La primera carrera del duatlón es la trampa más frecuente para los principiantes y un reto también para los experimentados. La adrenalina de la salida, el entorno competitivo y la sensación de estar fresco hacen que el cuerpo quiera ir más rápido de lo que debe. Controlar ese impulso es la primera habilidad técnica que hay que desarrollar.
El Error Más Común: Salir Demasiado Rápido
El error número uno de los duatletas novatos es salir al ritmo de una carrera de 10 km pura. Hacerlo tiene consecuencias graves: un nivel de lactato elevado que dificultará pedalear con potencia durante los 20 o 40 km de bicicleta, y una segunda carrera donde las piernas simplemente no responden. La primera carrera del duatlón nunca debería sentirse como una carrera de 10 km al máximo.
Cómo Calcular el Ritmo Correcto
Un método práctico para calcular el ritmo objetivo de la primera carrera es restar entre 10 y 20 segundos por kilómetro a tu mejor tiempo en una prueba de 10 km. Otro enfoque es basarse en la frecuencia cardíaca: mantenerse en zona 3 (aeróbica) durante la primera carrera garantiza que el cuerpo tiene reservas para lo que viene.
La Táctica de las Oleadas de Salida
En pruebas con salidas por oleadas (habitual en el duatlón amateur), es fácil verse arrastrado por el ritmo de los más rápidos de tu oleada. Es importante ignorar la posición relativa al inicio y centrarse en el ritmo propio.
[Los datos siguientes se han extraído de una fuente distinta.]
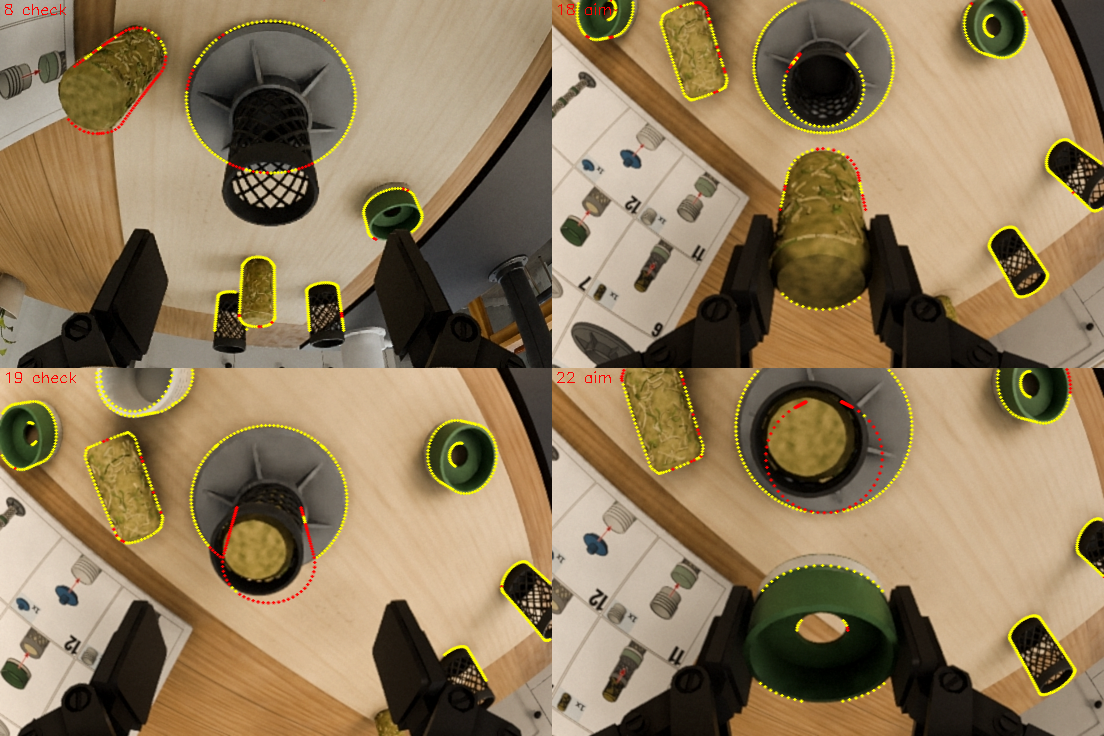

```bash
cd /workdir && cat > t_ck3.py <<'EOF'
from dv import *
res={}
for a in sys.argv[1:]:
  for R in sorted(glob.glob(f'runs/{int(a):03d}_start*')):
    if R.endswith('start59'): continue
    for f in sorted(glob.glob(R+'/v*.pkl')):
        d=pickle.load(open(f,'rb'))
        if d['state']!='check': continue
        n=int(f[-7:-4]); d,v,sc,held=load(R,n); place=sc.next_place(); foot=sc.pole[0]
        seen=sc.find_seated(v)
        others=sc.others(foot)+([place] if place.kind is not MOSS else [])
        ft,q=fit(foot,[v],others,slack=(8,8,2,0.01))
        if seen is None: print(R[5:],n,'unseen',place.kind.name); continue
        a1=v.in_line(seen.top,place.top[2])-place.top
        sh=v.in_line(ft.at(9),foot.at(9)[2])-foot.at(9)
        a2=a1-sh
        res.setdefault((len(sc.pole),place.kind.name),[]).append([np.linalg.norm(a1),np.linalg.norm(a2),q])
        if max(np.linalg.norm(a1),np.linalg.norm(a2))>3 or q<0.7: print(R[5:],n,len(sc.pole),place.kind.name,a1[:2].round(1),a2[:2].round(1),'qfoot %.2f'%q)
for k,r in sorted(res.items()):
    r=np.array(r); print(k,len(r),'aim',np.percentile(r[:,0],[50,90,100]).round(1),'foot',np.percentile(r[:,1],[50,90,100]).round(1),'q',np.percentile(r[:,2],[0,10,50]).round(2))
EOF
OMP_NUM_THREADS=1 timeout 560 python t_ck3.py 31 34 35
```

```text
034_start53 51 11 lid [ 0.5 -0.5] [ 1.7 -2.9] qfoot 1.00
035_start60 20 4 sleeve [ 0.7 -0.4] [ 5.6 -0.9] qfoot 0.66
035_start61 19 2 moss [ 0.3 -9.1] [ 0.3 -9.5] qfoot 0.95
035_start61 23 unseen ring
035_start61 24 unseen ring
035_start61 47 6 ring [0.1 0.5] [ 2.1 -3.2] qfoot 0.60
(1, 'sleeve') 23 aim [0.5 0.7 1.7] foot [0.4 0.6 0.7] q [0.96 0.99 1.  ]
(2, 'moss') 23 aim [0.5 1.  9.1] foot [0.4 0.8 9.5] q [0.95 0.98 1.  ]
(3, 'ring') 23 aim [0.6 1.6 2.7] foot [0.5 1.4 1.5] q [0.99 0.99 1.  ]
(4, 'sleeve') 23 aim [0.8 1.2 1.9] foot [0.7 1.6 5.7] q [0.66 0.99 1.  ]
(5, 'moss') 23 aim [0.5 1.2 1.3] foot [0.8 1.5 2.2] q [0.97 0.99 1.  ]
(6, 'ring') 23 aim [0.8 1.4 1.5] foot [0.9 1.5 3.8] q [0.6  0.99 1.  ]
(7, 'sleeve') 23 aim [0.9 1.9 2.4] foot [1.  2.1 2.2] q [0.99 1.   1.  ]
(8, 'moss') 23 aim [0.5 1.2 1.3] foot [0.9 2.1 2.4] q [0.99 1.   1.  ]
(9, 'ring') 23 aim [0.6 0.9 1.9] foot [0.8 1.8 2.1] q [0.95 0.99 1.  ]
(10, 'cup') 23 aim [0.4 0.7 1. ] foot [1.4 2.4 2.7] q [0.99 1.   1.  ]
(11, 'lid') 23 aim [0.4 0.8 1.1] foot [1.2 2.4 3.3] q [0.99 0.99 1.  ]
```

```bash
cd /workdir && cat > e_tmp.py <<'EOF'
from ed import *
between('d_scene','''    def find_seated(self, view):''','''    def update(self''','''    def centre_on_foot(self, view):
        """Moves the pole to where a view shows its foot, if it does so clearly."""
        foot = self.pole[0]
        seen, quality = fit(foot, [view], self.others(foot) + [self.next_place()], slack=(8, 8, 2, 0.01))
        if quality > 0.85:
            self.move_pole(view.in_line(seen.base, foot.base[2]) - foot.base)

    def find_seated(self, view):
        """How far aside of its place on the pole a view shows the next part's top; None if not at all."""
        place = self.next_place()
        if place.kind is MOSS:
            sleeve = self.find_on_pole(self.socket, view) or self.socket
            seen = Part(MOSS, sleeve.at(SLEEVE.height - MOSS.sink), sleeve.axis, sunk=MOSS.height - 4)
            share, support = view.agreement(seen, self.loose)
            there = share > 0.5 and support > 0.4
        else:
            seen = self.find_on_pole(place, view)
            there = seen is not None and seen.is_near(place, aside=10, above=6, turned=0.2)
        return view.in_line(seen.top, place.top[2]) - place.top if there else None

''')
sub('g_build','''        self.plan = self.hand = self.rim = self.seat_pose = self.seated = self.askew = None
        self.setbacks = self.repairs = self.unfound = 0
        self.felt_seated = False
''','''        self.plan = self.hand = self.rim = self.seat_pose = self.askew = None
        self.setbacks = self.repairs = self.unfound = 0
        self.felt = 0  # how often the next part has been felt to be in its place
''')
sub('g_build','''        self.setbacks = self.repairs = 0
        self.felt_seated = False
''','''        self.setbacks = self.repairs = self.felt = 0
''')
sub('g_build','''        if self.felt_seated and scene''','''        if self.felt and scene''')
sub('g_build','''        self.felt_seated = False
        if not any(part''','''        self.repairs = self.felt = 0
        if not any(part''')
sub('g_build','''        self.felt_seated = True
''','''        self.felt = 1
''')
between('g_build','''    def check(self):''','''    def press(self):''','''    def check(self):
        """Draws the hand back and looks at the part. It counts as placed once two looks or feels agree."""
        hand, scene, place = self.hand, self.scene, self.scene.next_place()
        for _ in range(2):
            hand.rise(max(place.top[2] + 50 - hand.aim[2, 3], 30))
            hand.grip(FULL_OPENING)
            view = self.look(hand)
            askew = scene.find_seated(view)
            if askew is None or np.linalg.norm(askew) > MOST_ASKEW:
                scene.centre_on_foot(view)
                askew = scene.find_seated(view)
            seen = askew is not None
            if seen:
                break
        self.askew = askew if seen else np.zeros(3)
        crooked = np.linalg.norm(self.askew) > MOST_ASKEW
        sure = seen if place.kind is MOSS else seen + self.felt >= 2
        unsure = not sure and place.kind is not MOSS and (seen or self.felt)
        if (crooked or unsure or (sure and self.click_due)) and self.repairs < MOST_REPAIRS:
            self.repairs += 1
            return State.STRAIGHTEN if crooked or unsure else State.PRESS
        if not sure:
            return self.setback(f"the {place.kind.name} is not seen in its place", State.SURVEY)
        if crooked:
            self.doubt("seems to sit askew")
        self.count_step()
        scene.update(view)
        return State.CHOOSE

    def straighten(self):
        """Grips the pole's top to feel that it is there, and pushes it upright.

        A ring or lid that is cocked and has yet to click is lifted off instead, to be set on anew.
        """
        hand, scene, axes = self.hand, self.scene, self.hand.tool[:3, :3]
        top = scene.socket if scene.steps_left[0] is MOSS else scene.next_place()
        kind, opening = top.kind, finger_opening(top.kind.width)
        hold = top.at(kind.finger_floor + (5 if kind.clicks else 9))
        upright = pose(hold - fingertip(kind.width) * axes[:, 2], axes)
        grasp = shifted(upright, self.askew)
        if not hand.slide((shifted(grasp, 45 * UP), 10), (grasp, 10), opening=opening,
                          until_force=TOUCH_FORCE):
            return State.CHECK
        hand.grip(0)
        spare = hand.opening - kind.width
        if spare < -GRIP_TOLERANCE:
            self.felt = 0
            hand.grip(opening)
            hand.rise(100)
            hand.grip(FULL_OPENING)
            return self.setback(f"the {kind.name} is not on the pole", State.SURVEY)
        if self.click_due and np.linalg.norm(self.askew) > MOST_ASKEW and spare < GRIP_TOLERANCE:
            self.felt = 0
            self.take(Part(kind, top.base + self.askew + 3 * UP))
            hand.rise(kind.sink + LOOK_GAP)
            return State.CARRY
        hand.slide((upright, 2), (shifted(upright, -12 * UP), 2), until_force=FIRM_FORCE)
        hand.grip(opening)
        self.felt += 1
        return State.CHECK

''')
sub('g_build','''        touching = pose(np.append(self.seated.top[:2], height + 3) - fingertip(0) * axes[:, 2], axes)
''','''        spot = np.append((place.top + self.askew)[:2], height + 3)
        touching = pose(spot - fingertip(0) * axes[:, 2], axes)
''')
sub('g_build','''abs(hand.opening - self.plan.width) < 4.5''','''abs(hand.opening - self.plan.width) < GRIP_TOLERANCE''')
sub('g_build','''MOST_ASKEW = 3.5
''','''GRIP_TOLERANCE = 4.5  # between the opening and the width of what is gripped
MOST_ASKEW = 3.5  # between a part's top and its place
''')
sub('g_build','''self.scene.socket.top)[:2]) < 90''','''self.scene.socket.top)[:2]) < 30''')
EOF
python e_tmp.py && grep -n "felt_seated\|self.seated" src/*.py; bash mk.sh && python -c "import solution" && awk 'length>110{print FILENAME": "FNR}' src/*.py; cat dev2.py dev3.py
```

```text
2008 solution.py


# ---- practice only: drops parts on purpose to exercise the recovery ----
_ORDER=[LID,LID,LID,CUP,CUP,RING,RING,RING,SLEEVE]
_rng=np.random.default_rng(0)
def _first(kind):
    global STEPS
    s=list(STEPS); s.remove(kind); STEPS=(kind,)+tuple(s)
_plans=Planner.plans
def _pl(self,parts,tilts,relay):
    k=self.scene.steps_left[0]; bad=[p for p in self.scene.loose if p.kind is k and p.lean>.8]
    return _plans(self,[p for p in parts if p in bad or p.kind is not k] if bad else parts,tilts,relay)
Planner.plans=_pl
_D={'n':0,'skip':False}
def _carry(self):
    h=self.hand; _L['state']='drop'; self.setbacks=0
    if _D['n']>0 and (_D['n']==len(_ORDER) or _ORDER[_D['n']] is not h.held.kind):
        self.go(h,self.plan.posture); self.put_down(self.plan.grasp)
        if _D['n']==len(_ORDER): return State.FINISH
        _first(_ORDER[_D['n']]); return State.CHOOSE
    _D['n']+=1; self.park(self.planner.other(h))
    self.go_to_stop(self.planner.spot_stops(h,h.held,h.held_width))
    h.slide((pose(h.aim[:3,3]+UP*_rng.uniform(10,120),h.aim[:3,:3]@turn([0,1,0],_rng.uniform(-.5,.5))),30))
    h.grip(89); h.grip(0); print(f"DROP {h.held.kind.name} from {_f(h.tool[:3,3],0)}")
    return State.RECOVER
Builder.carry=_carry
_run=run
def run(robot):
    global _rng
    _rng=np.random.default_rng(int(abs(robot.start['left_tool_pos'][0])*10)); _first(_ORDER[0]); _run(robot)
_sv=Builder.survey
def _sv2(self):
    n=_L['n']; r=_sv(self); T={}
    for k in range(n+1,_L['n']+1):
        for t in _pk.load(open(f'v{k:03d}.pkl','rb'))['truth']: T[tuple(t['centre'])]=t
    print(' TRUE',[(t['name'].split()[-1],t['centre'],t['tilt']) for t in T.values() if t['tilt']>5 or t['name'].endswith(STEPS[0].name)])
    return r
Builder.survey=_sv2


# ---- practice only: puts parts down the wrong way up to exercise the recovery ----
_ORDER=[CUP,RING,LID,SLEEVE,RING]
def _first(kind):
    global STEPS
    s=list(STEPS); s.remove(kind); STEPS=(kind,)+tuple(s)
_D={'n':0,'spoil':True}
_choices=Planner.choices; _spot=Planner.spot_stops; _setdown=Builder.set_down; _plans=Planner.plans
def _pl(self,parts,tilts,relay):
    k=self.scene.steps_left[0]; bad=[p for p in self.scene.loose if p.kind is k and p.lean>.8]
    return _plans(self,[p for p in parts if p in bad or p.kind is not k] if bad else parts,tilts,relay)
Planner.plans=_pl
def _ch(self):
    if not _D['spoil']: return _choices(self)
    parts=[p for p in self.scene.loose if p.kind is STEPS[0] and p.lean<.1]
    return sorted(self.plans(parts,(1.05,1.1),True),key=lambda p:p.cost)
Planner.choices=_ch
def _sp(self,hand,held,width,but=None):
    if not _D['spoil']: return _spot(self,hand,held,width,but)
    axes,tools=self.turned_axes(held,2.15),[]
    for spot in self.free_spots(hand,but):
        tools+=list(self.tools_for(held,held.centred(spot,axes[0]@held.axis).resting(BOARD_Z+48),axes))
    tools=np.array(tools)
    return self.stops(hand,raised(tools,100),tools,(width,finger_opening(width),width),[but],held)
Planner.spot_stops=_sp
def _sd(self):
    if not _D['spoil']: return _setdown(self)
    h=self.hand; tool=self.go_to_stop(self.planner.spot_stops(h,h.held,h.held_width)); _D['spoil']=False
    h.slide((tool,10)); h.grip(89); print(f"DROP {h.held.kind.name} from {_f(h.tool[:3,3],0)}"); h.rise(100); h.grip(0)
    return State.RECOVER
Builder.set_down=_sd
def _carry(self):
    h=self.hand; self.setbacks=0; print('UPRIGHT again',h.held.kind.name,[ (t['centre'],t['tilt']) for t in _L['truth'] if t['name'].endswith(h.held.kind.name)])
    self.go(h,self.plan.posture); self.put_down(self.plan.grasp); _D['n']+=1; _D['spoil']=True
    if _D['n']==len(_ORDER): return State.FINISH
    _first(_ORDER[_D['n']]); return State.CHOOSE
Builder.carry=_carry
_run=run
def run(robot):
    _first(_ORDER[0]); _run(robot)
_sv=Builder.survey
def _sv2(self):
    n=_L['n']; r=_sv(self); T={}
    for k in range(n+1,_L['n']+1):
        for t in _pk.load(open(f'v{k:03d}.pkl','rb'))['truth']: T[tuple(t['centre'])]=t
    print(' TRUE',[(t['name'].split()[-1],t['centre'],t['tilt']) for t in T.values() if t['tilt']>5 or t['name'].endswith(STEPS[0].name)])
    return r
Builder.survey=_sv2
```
Los primeros kilómetros de la carrera nunca determinan el resultado final; los últimos kilómetros de la segunda carrera sí.
Entrenamiento de la Primera Carrera
Para entrenar la gestión del ritmo en la primera carrera, el ejercicio más útil es el brick completo: correr 5-10 km a ritmo controlado, pedalear 20-30 km y volver a correr 3-5 km. Hacerlo en entrenamiento con control del ritmo enseña al cuerpo cómo se debe sentir cada segmento y establece las referencias para la competición.
Estrategia Negativa o Positiva
El modelo ideal para la primera carrera es el paso constante o ligeramente negativo (últimos kilómetros más rápidos que los primeros). Esto garantiza que el sistema aeróbico es el que trabaja y que el lactato no se acumula. Los atletas experimentados a menudo aceleran los últimos 500 metros de la primera carrera para entrar en T1 con buen ritmo.